It might seem like an overreaction to say that a professional sports team has reached the bottom of the barrel just 10 games into an 82-game season, but I believe that the Philadelphia Flyers have officially reached that point in the 2018 -19 season.

The Flyers lost by a score of 6-1 to the New York Islanders on Saturday, bringing their record to 4-7 and completing an utterly horrid week of hockey which saw them start by losing 5-2 to the Colorado Avalanche on Monday. They followed that effort up by being shutout by the Boston Bruins 3-0 on Thursday night in a gutless effort.

There’s just not much to say about this team right now.

I don’t like to use cliche’s like “The coach has lost the room” or “The players have quit on the coach” too often, but there are times when this is a perfectly acceptable rationale. Based on the last three games alone, one could reasonably argue that one of those scenarios is actively playing out in the Flyers locker room right now.

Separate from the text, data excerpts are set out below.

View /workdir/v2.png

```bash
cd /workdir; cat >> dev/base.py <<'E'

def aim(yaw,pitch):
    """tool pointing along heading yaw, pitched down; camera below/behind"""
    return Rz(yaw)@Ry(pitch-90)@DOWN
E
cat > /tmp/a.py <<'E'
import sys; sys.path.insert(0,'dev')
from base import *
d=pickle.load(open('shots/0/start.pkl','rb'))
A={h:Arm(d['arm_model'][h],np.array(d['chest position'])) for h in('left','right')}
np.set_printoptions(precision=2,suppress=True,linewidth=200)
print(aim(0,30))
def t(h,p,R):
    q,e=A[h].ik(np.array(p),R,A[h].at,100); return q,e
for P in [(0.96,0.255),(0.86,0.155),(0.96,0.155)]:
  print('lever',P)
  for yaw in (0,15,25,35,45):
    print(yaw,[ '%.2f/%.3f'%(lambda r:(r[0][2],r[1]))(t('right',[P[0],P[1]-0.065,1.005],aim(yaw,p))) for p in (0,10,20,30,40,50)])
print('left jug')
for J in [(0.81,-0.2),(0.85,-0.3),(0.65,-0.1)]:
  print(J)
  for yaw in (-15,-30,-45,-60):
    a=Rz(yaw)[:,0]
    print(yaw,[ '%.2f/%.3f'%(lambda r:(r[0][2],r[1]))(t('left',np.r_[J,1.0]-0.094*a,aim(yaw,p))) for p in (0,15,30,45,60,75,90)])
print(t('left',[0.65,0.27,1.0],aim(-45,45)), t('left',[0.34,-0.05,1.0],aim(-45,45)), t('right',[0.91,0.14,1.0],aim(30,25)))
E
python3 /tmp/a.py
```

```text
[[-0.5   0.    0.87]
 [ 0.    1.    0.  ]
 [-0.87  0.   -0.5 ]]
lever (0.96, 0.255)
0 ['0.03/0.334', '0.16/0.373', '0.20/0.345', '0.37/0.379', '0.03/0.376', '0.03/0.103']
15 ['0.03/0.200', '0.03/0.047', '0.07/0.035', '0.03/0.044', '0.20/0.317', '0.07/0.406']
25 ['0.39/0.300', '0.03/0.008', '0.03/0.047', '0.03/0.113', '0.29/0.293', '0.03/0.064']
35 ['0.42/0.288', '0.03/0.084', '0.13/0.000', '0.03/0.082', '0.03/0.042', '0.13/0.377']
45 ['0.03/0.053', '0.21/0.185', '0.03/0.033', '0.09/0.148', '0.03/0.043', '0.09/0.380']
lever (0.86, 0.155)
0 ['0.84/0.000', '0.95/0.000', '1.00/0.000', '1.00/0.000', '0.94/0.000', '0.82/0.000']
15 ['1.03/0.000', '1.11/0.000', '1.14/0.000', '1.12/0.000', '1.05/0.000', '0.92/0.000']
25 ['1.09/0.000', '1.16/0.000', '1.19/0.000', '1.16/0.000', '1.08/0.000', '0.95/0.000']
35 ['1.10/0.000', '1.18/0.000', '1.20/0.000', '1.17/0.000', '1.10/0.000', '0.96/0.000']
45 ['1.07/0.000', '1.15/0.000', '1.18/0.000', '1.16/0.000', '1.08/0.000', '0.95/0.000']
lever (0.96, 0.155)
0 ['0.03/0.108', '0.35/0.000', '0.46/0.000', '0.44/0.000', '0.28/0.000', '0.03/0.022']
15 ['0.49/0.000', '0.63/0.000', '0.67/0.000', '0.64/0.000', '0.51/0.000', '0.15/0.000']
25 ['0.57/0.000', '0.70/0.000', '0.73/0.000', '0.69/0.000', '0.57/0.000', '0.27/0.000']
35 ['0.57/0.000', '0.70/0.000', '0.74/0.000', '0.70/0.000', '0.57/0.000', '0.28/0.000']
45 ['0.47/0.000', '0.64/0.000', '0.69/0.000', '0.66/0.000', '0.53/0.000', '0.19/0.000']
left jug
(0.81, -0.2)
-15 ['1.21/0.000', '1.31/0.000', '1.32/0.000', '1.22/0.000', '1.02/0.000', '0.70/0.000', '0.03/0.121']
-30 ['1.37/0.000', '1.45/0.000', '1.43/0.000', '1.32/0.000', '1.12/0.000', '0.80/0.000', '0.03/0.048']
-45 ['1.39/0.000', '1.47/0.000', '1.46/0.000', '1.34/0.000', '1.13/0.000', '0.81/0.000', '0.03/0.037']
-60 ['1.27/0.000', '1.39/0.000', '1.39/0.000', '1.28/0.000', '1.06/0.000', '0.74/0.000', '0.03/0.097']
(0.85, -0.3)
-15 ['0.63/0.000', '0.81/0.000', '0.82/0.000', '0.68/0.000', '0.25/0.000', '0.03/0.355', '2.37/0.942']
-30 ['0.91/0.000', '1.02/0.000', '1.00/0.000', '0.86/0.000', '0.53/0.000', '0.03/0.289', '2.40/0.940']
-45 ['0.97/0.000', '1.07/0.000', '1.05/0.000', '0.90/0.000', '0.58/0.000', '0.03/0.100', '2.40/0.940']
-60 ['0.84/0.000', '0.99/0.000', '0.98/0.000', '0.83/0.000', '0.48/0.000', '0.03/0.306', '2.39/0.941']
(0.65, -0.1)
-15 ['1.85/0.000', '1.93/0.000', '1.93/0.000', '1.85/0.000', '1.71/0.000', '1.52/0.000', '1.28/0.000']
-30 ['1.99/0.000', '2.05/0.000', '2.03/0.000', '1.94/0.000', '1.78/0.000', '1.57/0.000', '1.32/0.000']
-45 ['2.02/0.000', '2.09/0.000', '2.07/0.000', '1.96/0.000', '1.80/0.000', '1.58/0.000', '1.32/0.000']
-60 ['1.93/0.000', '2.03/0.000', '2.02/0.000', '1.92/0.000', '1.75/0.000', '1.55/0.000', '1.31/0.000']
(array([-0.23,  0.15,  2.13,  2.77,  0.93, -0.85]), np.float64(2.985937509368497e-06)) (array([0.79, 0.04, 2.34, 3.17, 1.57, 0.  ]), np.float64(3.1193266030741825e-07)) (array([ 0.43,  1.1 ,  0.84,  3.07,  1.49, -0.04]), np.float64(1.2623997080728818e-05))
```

There are other plausible arguments to be made as well. After all, this team has shown an affinity for long stretches of both good and bad play at different points in the season. In 2015-16, the Flyers won 10 games in a row and then missed the playoffs. Last year, they lost 10 games in a row and made the playoffs. They are a maddeningly inconsistent team, and it could be that they are just off to a rough start.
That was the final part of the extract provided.